Crédito editorial da imagem: iNaturalist

No alto sudeste da China, a salamandra Anji se destaca como uma das salamandras mais difíceis de encontrar. É nativo da China e foi relatado em uma área muito pequena em Zhejiang e na região de Tianmushan. Sua raridade vem dessa pequena distribuição e do número muito pequeno de criadouros. Nas noites chuvosas de primavera, as pessoas que trabalham nas florestas montanhosas podem avistá-lo perto de água fria e da cobertura florestal.

O que faz com que esta espécie valha a pena ser observada é o quão intimamente sua vida está ligada a alguns lagos tranquilos. Os adultos são bastante grandes para uma salamandra hinobídeo, o que lhes confere uma aparência mais pesada do que muitos tipos pequenos de florestas. A perda de habitat colocou uma pressão adicional sobre uma população que já era limitada. É por isso que um único avistamento desta salamandra ainda significa muito para os biólogos de campo.

Salamandra do planalto de Jollyville

Crédito editorial da imagem: Piershendrie via Wikimedia Commons

No centro do Texas, a salamandra do planalto de Jollyville é rara porque seu alcance é estritamente restrito. É nativo dos Estados Unidos e é encontrado apenas em partes dos condados de Travis e Williamson, no Texas. Esta espécie mantém suas guelras ao longo da vida e permanece ligada à água da nascente e ao sistema do Aquífero Edwards. As noites úmidas são importantes porque as nascentes próximas e as rochas molhadas podem facilitar a observação.

Ao contrário de muitas salamandras que vagam pelas florestas, esta depende de uma estreita faixa de habitat aquático. O desenvolvimento e a pressão sobre as águas subterrâneas tornaram essa pequena região ainda mais frágil. É bom saber porque mostra como uma salamandra pode ser rara sem viver em um deserto distante. Para quem está aprendendo sobre anfíbios na primavera, é um dos exemplos mais claros de uma espécie que vive em um lugar.

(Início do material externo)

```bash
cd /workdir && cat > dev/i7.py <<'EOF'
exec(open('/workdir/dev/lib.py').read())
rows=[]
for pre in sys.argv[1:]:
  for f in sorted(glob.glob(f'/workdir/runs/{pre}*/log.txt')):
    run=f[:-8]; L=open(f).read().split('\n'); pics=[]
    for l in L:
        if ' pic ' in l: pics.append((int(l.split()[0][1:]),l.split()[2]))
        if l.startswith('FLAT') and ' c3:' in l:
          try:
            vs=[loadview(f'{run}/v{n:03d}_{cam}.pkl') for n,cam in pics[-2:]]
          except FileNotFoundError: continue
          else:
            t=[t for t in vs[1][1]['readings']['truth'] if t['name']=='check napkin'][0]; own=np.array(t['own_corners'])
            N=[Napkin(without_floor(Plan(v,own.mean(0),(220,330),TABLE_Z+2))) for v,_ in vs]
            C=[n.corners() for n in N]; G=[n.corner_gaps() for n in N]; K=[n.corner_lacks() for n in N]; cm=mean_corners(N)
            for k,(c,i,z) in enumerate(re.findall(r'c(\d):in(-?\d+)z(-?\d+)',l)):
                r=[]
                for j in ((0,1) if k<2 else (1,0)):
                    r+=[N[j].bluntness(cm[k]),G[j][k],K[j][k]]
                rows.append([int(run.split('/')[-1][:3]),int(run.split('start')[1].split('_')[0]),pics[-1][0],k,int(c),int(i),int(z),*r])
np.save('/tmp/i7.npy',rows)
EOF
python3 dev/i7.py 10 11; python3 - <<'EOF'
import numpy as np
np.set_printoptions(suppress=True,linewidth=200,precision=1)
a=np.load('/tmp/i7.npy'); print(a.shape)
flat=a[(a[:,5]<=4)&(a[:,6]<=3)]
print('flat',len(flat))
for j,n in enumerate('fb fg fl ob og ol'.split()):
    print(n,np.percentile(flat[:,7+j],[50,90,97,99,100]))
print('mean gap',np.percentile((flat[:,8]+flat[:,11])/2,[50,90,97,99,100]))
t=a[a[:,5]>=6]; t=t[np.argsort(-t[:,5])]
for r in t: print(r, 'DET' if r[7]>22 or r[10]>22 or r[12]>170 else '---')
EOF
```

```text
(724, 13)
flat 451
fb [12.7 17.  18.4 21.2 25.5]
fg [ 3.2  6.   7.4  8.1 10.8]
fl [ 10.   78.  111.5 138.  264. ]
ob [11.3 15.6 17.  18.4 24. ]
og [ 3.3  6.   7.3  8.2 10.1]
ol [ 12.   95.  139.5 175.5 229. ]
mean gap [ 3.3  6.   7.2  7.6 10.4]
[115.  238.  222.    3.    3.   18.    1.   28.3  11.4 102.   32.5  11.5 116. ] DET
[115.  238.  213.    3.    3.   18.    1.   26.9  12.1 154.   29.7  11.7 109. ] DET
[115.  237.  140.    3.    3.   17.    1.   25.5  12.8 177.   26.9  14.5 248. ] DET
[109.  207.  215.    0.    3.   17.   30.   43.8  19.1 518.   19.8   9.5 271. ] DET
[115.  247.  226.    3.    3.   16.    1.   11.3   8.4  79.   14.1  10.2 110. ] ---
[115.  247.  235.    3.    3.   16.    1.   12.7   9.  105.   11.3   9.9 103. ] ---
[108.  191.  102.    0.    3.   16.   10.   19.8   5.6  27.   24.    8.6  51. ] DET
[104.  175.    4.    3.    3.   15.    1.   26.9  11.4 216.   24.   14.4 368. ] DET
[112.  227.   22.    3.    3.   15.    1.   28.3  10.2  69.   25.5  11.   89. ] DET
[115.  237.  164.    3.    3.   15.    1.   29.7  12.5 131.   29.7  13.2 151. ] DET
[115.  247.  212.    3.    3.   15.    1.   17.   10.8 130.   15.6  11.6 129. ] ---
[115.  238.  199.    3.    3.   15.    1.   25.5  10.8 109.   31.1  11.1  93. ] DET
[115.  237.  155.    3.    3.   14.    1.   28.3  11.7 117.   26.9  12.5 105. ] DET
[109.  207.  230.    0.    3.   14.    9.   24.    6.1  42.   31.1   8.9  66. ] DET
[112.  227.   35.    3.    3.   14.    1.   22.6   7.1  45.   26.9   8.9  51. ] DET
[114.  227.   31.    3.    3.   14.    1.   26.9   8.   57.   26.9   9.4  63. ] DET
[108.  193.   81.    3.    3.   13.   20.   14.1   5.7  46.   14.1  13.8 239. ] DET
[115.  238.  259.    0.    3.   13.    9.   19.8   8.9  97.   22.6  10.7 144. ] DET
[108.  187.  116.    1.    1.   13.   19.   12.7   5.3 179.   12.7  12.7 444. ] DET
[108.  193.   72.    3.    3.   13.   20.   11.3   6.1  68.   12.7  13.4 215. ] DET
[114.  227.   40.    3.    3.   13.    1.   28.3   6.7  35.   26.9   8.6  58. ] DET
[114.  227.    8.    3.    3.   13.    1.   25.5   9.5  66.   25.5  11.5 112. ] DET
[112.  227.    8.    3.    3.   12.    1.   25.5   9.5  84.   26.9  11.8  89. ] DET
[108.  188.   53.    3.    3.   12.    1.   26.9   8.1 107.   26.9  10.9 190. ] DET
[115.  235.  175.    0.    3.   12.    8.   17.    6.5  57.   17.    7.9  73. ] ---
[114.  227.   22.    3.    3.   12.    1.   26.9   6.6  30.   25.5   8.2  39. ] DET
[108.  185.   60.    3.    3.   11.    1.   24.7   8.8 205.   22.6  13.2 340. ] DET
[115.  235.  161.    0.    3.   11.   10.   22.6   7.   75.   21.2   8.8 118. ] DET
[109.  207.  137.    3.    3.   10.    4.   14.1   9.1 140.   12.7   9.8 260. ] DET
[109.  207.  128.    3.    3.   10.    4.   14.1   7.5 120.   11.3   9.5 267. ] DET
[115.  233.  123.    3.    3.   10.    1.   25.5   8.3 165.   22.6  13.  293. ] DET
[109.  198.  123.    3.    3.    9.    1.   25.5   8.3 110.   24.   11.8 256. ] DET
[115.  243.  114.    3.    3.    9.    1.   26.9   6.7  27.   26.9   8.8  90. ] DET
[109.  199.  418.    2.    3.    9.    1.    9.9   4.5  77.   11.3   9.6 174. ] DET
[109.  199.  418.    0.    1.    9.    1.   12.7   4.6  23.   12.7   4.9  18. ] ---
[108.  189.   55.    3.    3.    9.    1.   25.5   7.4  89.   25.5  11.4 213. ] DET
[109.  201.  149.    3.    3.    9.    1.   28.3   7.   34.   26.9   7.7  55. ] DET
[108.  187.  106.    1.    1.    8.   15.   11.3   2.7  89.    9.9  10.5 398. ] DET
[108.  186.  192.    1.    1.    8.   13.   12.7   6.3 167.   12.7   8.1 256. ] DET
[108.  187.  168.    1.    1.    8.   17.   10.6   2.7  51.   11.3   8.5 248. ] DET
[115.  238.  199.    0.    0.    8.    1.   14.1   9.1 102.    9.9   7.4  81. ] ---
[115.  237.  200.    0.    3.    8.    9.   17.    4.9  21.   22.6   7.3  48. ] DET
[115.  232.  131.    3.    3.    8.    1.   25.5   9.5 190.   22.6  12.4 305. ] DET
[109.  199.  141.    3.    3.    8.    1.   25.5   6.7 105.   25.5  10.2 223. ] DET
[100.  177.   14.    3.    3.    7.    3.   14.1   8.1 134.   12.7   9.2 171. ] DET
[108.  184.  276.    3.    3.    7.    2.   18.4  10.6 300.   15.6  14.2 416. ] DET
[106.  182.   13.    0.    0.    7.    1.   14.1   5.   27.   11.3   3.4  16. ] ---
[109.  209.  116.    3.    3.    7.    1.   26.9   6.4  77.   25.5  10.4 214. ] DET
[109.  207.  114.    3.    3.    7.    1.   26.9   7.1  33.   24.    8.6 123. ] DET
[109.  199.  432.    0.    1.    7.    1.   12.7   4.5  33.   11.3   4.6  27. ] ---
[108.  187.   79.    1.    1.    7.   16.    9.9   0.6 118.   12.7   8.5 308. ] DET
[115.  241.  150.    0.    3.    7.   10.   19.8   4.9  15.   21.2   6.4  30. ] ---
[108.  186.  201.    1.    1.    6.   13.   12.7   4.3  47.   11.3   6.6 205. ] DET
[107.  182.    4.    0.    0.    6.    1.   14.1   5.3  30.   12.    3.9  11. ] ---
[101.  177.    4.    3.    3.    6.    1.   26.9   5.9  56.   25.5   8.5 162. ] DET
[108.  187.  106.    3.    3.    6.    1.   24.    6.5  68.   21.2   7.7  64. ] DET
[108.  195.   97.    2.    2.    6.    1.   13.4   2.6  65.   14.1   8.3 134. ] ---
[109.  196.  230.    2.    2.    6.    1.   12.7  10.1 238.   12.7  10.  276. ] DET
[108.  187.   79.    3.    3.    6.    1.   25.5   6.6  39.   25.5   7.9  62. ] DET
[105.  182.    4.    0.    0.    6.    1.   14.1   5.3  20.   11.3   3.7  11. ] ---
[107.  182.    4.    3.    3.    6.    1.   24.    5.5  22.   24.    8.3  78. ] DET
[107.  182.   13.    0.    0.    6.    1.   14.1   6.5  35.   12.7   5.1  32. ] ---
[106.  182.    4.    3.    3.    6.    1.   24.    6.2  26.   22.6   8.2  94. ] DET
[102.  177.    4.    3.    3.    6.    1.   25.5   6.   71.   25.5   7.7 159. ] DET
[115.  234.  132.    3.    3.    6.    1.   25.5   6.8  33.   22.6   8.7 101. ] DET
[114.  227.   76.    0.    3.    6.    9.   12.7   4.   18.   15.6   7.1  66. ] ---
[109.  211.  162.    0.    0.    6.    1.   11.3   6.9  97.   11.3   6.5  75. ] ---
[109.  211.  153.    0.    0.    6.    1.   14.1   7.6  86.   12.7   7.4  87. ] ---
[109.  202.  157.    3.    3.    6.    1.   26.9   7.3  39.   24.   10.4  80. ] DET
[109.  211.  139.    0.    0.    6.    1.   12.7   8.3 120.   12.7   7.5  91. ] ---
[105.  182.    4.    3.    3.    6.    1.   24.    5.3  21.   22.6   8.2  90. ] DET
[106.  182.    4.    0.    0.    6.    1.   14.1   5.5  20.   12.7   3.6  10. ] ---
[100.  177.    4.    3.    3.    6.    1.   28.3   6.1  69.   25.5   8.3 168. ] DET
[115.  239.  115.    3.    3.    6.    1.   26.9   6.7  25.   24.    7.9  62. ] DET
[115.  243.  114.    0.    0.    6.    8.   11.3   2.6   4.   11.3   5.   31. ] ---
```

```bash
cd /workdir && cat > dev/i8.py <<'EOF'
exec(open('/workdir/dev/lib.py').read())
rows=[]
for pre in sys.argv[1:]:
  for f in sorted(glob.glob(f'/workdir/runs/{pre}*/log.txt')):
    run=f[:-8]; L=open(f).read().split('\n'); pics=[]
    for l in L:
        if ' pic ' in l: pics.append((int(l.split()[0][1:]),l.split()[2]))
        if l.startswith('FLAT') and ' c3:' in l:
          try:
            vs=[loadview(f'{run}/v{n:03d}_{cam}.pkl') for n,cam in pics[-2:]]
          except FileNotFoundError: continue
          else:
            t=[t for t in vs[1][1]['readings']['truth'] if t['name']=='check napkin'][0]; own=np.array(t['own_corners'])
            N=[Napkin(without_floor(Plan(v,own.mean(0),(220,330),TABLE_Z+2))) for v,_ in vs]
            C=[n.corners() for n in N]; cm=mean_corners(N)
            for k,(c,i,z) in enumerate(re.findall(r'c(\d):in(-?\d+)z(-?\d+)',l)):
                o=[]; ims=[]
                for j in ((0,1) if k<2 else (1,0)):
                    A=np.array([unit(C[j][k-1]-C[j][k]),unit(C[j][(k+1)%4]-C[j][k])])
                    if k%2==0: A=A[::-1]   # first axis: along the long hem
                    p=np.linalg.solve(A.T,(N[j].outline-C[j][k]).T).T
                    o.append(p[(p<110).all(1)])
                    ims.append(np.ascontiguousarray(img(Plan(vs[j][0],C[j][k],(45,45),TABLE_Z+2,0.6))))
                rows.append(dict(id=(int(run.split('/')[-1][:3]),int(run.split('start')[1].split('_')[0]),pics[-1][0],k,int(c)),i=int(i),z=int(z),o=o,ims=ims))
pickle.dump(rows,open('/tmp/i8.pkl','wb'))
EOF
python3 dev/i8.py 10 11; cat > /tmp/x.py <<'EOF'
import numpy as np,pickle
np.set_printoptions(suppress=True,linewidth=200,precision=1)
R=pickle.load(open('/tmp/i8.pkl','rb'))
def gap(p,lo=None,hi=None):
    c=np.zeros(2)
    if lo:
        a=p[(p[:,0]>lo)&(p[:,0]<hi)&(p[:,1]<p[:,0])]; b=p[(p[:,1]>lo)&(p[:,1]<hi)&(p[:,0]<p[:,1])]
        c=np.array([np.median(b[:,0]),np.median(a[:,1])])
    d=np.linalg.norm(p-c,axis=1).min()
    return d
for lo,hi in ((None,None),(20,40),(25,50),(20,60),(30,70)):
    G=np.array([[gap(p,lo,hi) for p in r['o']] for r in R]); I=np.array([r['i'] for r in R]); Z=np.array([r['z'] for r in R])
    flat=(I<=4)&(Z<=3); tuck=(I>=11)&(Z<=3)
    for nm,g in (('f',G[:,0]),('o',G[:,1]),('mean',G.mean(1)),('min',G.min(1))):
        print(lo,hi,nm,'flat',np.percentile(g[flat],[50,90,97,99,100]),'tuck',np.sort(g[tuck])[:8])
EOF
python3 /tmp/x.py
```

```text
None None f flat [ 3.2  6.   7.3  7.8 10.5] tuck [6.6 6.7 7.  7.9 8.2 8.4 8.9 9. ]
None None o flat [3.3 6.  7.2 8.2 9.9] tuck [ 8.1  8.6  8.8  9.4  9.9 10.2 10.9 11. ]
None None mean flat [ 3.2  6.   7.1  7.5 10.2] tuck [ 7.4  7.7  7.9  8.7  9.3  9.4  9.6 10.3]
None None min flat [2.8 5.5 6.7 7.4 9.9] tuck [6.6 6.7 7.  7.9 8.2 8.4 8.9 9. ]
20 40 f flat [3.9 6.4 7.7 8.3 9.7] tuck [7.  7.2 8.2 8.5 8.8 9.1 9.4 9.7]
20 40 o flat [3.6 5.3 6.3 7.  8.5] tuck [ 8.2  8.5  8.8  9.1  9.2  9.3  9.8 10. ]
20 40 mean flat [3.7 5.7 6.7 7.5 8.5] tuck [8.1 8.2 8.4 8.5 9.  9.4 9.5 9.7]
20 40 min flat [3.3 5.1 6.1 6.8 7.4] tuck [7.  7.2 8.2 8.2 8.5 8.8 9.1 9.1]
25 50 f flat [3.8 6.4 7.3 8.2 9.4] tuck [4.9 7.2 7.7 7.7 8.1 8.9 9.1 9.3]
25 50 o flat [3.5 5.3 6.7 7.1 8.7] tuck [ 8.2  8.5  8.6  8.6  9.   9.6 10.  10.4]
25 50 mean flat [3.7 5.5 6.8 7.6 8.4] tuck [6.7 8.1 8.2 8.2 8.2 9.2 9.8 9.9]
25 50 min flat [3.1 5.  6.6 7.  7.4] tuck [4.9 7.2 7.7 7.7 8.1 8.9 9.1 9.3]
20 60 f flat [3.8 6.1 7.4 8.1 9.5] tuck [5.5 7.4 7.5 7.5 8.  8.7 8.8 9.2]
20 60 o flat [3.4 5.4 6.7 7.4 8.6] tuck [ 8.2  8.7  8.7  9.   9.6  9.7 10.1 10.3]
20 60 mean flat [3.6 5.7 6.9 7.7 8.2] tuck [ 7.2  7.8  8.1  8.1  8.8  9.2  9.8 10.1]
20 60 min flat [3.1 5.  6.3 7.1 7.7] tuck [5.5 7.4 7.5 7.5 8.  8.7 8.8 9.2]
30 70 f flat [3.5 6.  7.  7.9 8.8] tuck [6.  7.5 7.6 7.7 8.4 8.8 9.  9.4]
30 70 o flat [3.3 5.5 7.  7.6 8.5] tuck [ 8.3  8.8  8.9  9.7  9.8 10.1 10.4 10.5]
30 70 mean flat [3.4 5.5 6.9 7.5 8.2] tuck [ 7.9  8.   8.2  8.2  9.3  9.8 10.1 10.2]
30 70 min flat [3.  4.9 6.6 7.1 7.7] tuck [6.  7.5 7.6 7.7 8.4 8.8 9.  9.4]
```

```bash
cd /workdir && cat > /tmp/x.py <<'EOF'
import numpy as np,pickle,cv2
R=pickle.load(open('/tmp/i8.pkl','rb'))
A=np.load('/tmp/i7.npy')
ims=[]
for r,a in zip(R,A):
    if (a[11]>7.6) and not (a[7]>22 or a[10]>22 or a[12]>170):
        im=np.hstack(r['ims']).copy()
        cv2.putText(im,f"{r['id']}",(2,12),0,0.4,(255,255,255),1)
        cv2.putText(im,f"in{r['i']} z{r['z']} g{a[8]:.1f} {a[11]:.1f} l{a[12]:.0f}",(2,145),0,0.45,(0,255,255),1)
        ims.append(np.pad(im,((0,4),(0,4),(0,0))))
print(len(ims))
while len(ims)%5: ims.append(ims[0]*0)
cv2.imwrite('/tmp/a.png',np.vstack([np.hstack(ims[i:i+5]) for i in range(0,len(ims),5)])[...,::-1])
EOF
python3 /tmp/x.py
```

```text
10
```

Salamandra listrada dourada

Image Editorial Credit: Fernando Losada Rodríguez via Wikimedia Commons

Em toda a Península Ibérica, a salamandra de riscas douradas é uma espécie de distribuição limitada, com uma forte ligação às regiões montanhosas húmidas. É nativo de Portugal e Espanha. Sua raridade vem de uma distribuição fragmentada e da pressão contínua sobre os riachos frios e úmidos que utiliza. As noites chuvosas de primavera são uma boa época para observar porque a espécie fica perto de solo úmido e água corrente.

Uma faixa brilhante no corpo dá a esta salamandra uma aparência limpa e memorável. Muitas vezes está associado a áreas montanhosas que mantêm alta umidade durante grande parte do ano. A poluição dos riachos e a perda de habitat tornaram-na uma espécie preocupante em partes de sua área de distribuição. Essa mistura de beleza e escassez é uma grande parte da razão pela qual as pessoas se lembram disso.

Salamandra shasta

Crédito editorial da imagem: Spencer Rifle via California Herps

O norte da Califórnia é o lar da salamandra Shasta, uma espécie com distribuição restrita em regiões calcárias. É nativo dos Estados Unidos e endêmico da Califórnia. Sua raridade está ligada a essa faixa estreita e ao habitat especializado que utiliza. As noites chuvosas na primavera são o horário nobre porque esta salamandra aparece nas noites chuvosas.

Uma coisa que o destaca é sua capacidade de escalar em superfícies rochosas escorregadias. Faz parte de um pequeno grupo de salamandras com um sistema linguístico muito incomum e hábitos cavernosos. A protecção do Estado reflecte o quão limitado e sensível é o seu habitat. Para passeios noturnos em tempo chuvoso, é uma das melhores salamandras para se ter em mente na Califórnia.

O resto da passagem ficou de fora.